There is often a preliminary interview that involves more than the corporate world’s one-on-one phone conversation with a screening expert from human resources. Even the preliminary phase may involve a Skype session with a full committee that may expect you to present research expertise, clinical experiences and other accomplishments.

If you progress to an on-campus interview, it may last more than a day and may include meeting with a faculty search committee that probably will ask for details about every entry in your CV.

You might score points by being able to make a PowerPoint or video presentation. You might even be required to make a professional presentation of that sort.

Eventually, the dean is likely to join your interviews and will be scrutinizing your temperament, attitude toward teamwork or whether you seem likely to be a dogged researcher.

Even if these peculiarities make it seem like academia doesn’t want you, it does, and there are many incentives designed to encourage pursuit of graduate degrees that will increase the supply of nurse educators.

Many universities have loosened restrictions on part-time arrangements for both students and faculty, and some have fast-tracked degree programs.

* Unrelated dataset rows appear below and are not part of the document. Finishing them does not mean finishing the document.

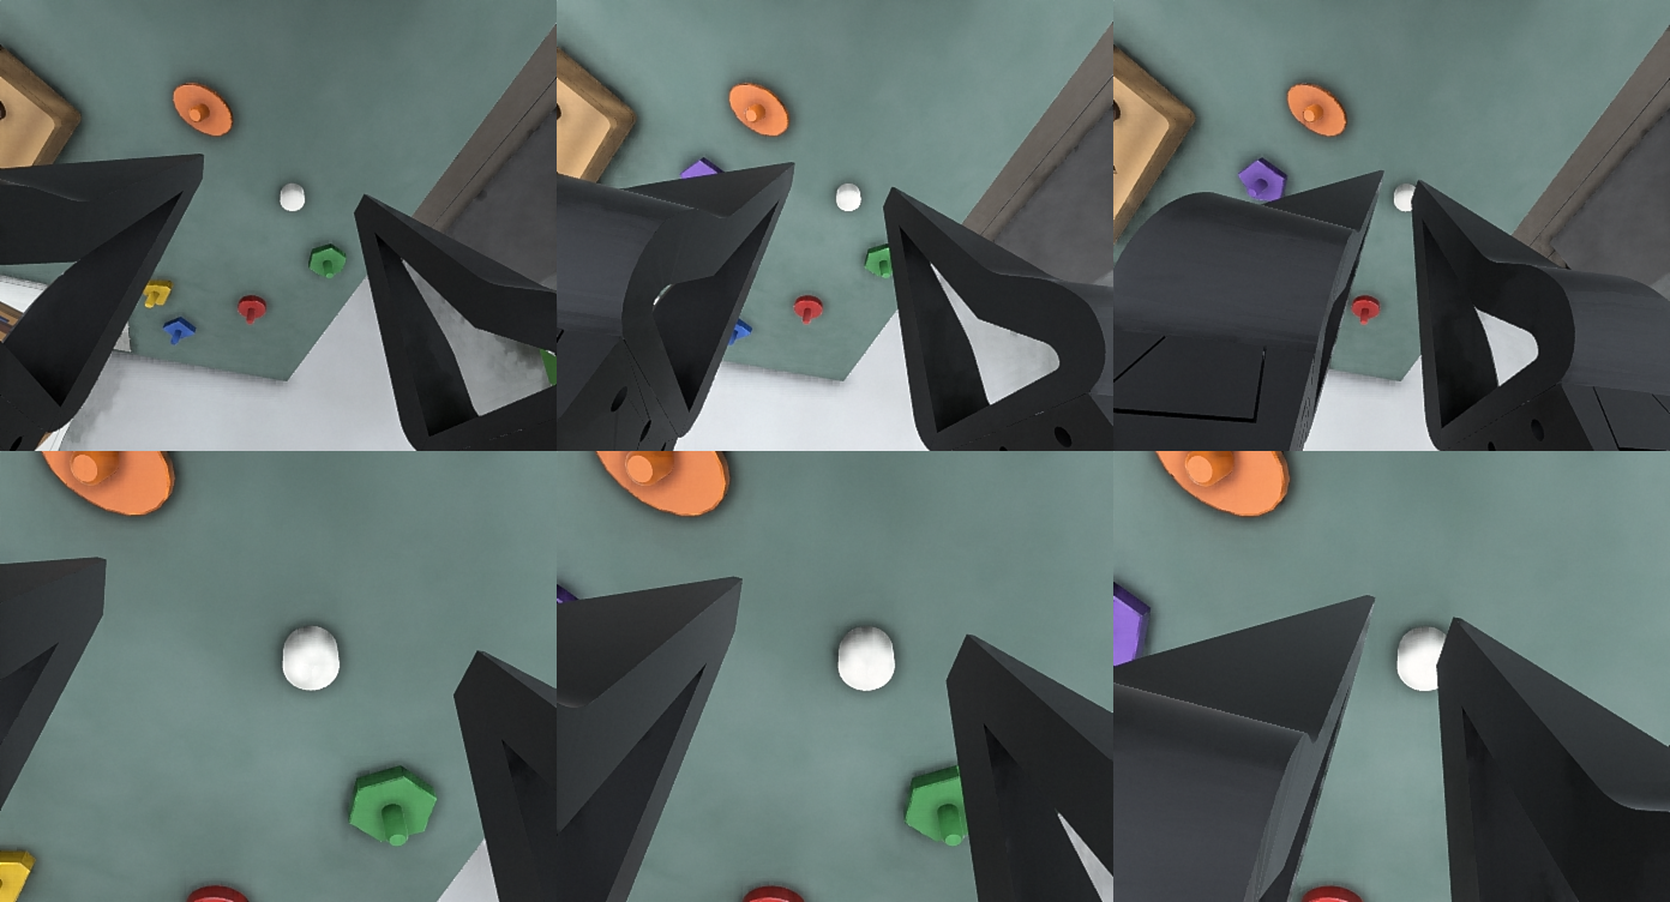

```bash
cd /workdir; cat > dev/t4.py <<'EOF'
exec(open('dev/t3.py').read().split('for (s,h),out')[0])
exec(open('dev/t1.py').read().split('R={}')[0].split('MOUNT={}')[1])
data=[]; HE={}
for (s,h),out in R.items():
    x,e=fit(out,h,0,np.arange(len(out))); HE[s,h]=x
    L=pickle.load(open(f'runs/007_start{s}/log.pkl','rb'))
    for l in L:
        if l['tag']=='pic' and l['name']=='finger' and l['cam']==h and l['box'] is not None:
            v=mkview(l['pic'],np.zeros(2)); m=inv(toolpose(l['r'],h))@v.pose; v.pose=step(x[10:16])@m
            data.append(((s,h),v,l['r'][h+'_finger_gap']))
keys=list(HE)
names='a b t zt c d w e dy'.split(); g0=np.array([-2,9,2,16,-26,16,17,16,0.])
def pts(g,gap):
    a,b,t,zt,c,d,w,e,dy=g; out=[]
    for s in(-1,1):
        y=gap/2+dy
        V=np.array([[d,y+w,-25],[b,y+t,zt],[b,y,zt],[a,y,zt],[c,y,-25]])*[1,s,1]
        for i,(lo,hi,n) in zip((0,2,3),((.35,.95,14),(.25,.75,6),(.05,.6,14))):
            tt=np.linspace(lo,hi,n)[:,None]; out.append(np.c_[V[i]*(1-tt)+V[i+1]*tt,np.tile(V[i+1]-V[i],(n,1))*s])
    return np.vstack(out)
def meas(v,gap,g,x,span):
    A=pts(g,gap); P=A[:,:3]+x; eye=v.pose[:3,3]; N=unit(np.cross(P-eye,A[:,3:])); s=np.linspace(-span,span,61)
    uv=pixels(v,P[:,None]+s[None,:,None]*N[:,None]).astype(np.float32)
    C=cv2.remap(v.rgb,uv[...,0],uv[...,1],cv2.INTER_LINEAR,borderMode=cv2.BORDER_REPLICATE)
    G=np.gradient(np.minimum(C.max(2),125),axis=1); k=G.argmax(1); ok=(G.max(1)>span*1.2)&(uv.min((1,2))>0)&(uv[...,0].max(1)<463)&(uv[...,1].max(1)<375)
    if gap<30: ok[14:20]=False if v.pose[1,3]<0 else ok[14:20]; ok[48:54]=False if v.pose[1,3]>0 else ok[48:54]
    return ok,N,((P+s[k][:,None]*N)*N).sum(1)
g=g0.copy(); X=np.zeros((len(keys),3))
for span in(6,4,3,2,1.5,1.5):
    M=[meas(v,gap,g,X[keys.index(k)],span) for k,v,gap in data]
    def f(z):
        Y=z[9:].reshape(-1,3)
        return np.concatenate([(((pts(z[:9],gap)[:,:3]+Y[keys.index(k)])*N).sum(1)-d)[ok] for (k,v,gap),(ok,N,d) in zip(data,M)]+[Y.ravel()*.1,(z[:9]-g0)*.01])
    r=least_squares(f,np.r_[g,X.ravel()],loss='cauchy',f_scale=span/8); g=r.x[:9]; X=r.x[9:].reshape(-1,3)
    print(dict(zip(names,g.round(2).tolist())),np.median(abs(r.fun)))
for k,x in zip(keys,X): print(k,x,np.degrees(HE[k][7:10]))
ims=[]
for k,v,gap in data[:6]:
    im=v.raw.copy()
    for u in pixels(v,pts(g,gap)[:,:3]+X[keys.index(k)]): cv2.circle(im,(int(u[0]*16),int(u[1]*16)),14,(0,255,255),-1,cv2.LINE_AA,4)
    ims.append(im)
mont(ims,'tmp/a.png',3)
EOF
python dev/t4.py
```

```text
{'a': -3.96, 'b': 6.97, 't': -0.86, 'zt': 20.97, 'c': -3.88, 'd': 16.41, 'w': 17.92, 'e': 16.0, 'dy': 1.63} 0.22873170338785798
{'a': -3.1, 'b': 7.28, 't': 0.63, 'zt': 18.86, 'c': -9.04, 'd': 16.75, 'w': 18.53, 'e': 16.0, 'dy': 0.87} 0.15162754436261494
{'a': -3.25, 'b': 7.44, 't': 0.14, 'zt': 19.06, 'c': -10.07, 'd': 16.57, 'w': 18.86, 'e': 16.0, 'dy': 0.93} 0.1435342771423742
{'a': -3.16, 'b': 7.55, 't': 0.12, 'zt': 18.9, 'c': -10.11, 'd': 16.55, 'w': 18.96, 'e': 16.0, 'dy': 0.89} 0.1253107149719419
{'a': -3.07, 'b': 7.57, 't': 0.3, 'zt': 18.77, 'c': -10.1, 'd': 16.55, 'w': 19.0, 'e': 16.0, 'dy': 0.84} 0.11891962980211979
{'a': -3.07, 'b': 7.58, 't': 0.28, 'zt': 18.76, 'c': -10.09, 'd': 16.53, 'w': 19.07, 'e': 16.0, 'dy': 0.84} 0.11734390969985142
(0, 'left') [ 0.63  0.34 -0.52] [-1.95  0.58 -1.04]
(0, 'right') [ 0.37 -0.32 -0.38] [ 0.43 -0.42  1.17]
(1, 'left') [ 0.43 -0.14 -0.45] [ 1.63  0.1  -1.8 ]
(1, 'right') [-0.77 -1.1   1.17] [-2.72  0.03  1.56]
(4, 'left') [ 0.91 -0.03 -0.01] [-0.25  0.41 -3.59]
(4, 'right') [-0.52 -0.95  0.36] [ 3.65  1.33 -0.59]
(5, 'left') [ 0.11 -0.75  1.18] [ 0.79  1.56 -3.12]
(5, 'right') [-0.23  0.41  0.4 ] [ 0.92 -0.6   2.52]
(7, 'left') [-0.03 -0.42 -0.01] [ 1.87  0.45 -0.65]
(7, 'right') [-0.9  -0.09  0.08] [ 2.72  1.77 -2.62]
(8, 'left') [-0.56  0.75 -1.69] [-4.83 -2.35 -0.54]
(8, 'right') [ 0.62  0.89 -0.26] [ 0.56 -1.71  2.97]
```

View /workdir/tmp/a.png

And despite the seeming stodginess of the vetting process, mentoring programs and other activities have been formulated specifically for nurse-educator prospects.

The incentives are there, not only for teaching at universities but also private schools, technical colleges and vocational schools.

And don’t forget that hospitals are among the venues where nurse educators practice, designing programs to keep the staff up-to-date, formulating budgets and creating a climate where the work is considered vital to the hospital.

It’s clearly vital to the profession.